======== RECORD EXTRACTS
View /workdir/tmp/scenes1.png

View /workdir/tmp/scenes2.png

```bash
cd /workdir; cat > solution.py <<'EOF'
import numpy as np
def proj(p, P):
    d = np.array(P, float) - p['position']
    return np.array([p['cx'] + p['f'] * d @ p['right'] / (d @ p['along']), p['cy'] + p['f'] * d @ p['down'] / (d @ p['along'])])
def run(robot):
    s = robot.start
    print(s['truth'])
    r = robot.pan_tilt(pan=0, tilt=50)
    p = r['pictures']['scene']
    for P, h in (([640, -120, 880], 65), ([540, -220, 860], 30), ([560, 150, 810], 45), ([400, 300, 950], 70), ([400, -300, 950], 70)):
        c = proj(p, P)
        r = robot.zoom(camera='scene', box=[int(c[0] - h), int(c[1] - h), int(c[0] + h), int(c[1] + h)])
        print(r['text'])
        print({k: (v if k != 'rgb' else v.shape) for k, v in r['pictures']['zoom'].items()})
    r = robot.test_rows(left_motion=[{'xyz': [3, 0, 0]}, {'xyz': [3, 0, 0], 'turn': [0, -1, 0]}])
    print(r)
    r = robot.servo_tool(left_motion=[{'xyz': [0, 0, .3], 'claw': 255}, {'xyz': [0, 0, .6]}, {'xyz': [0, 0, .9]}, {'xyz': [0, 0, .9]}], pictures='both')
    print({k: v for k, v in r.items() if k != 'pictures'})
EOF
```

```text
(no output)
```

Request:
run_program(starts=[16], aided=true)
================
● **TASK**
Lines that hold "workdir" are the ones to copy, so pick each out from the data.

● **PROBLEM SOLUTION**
View /workdir/tmp/scenes1.png
View /workdir/tmp/scenes2.png
cd /workdir; cat > solution.py <<'EOF'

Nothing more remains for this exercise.